It is this familiarity, this sense of recognition , that denotes to a listener ( as much as to a performance poet ) the inherent value of the spoken word.

And , as with all such artistic privacies / intimacies / spontaneities, it is as much in the silences between the lines, the words; the imaginatively recreated fabric between the images, that the true sense of entertainment ( as much as ART ), of recreation as much as edification, of RE creation, is demonstrated.
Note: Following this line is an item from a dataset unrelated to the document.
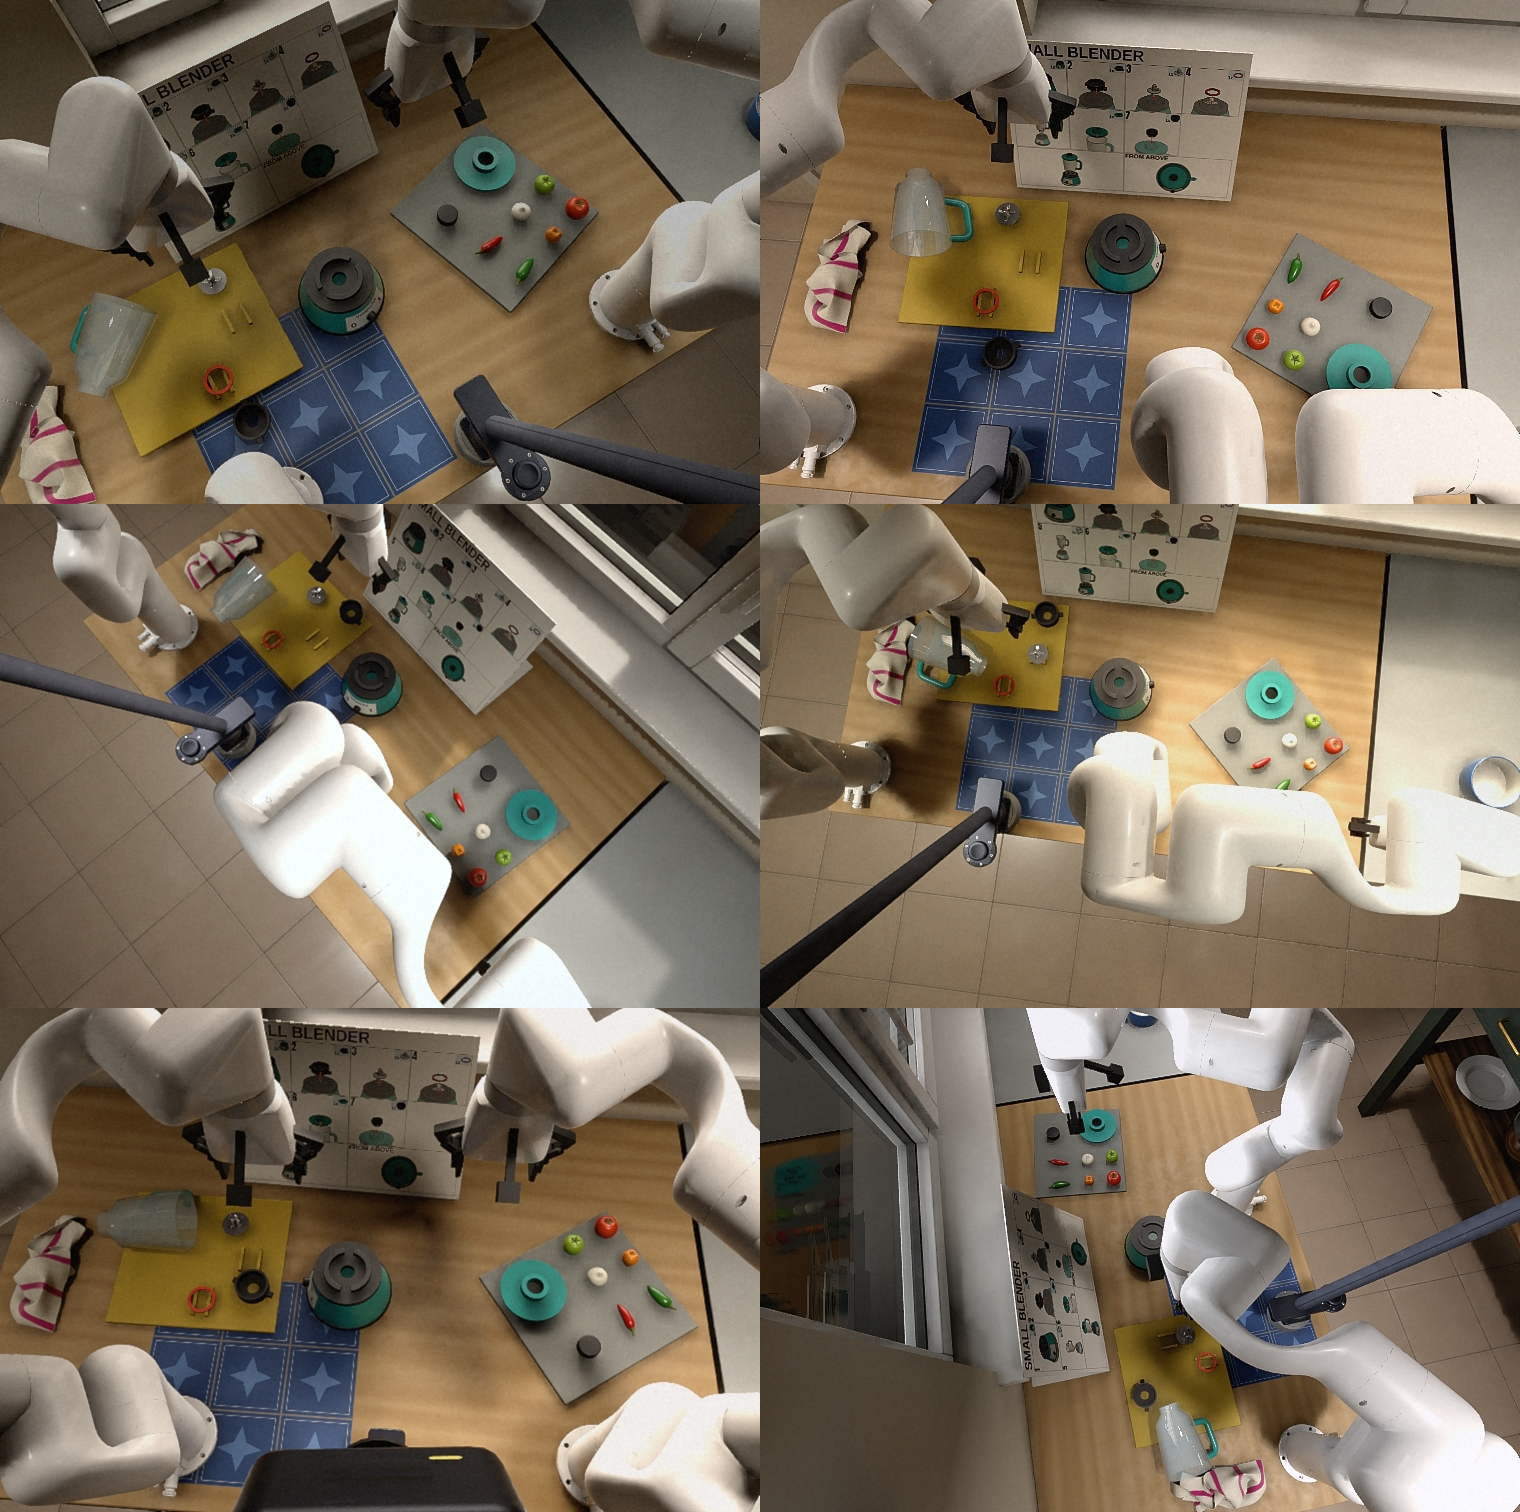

We do identify, even if negatively, with the tusitala — the poet , since despite his eccentricities, his flamboyancies ( or his studied lack of these things ) his is the voice that brings us up against our own fecund silences — those seedbeds of delyt — no amount of commercial clatter, sterile propaganda, or inane , televised pap , can ever quite destroy.

Few things give me less pleasure, on the other hand, than to sit in an audience at poetry readings , where one after another we are subjected to Performance Poets “doing their thing”, where, in fact, dismally, this ‘thing’ has become paramount and the priceless flux of changing human personality has been subdued; extinguished, in favour of the smooth; the rehearsed; the stylised; and finally the jaded routine.

This is why I have an inbuilt distrust of actors & actresses & directors, from both stage & the media, who seek out poets with offers to interpret their work , for them. I always advise poets, particularly the younger, to persist in public readings , no matter how embarrassed or uncomfortable they feel about it. There is no substitute — not even the much sought after editorial blessing that publication in the currently vogue magazines brings. There is no substitute for a poet reading his/her work aloud.

I would even go further & claim that many published poets who do not regularly read their work aloud, do themselves THE sterling disservice; — leave themselves open to all the ills a lack of engagement with the world at large can bring, while, incidentally depriving the social milieu ( the nearest , and hence the most vitally important audience to any poet in the coming decades ) of their stance; their integrity, and their simple human dignity.

Accordingly, as a poet who has chosen to publish little over the past two decades , but one who has read in public, often ( some, there are no doubt , who would claim , too often ! ) I am delighted that the English Dept. of Macquarie University, has extended this invitation to myself , and ( next week ) to Mr. Ian Wedde of Wellington to come to Australia. I can only hope that this visit will lead to further interchange between our two countries, surely, a timely, and a mutually beneficial exchange.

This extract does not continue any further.